The mortality rate of ovarian cancer is the highest among all gynecological malignancies [1]. Therapeutic strategies consist of platinum-based chemotherapy, targeted therapy (anti-angiogenic agents and PARP inhibitors) and immunotherapy [2]. Cisplatin (cis-[Pt(NH3)2Cl2], CDDP) is the most frequently used platinum drug for ovarian cancer [3]. Most patients initially respond to CDDP, but drug resistance emerged after multiple relapses [4]. CDDP mediates its anticancer effects through Pt-DNA adducts induced replication inhibition and apoptosis induction [5]. DNA damage tolerance and repair machinery are the main causes of CDDP resistance.

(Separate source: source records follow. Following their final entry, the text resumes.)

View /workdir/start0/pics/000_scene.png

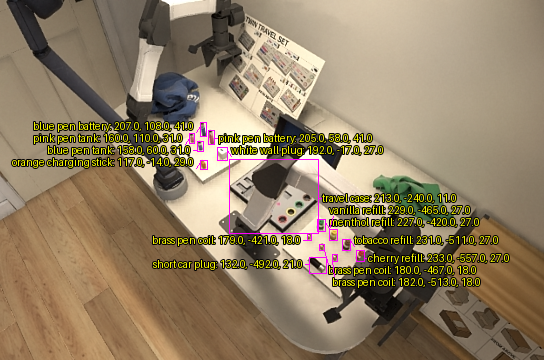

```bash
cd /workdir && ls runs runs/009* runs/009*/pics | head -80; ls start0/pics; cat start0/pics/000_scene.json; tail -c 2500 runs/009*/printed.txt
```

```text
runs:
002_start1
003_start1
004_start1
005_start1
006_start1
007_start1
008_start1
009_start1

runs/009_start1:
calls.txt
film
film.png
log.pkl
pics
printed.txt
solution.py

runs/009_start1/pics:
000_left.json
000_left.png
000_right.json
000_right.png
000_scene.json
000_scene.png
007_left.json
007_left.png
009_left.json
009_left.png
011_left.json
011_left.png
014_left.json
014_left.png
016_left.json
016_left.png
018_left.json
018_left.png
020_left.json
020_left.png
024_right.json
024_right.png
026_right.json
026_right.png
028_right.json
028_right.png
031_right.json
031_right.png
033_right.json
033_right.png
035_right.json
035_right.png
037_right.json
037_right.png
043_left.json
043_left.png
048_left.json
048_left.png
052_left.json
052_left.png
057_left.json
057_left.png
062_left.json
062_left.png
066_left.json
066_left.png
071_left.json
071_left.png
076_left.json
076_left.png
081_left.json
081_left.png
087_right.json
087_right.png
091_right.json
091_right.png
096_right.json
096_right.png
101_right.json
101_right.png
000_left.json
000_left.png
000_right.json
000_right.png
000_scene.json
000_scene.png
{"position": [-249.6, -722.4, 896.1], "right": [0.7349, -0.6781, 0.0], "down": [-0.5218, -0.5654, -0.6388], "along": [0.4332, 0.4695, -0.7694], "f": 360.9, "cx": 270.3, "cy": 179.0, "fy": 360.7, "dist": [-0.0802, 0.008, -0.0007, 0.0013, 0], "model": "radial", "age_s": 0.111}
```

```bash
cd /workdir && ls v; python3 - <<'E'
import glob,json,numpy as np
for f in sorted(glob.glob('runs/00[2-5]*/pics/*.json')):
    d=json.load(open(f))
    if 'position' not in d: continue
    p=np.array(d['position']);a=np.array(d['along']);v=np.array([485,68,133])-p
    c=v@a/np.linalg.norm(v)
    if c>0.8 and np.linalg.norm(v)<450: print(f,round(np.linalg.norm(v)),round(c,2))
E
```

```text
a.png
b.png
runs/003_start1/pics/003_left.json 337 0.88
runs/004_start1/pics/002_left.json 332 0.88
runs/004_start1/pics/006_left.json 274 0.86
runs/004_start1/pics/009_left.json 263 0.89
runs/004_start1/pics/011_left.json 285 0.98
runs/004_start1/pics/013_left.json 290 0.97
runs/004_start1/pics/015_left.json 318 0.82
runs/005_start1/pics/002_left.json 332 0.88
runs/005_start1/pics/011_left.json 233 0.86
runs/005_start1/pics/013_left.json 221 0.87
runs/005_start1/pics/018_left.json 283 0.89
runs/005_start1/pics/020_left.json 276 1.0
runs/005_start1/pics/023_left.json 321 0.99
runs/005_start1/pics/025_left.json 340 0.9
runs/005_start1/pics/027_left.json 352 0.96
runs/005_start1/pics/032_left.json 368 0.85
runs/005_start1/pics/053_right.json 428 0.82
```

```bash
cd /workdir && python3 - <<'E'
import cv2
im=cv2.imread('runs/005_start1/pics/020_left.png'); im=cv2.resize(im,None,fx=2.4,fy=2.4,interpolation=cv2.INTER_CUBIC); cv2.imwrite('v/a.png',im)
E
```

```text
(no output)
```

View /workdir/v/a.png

To overcome the clinical limitations, structure perturbations are made to the framework of approved platinum drugs [6]. Among multifarious designs, Pt(II) complexes bearing a different amine or N-heterocyclic ligand with a general formula of cis-[Pt(NH3)LCl2] stand out as promising CDDP-like anticancer agents. Picoplatin (cis-[Pt(NH3)(2-picoline)Cl2]) and JM-118 (cis-[Pt(NH3)(cyclohexylamine)Cl2]) are the typical representatives (Fig. 1). In Phase I-II trials, picoplatin displayed a promising activity and improved safety profile in ovarian, lung and colon cancer [7]. Satraplatin (Fig. 1) and its active metabolite JM-118 showed preclinical anticancer activity in prostate, breast and lung cancer, including several CDDP-resistant cell lines [8].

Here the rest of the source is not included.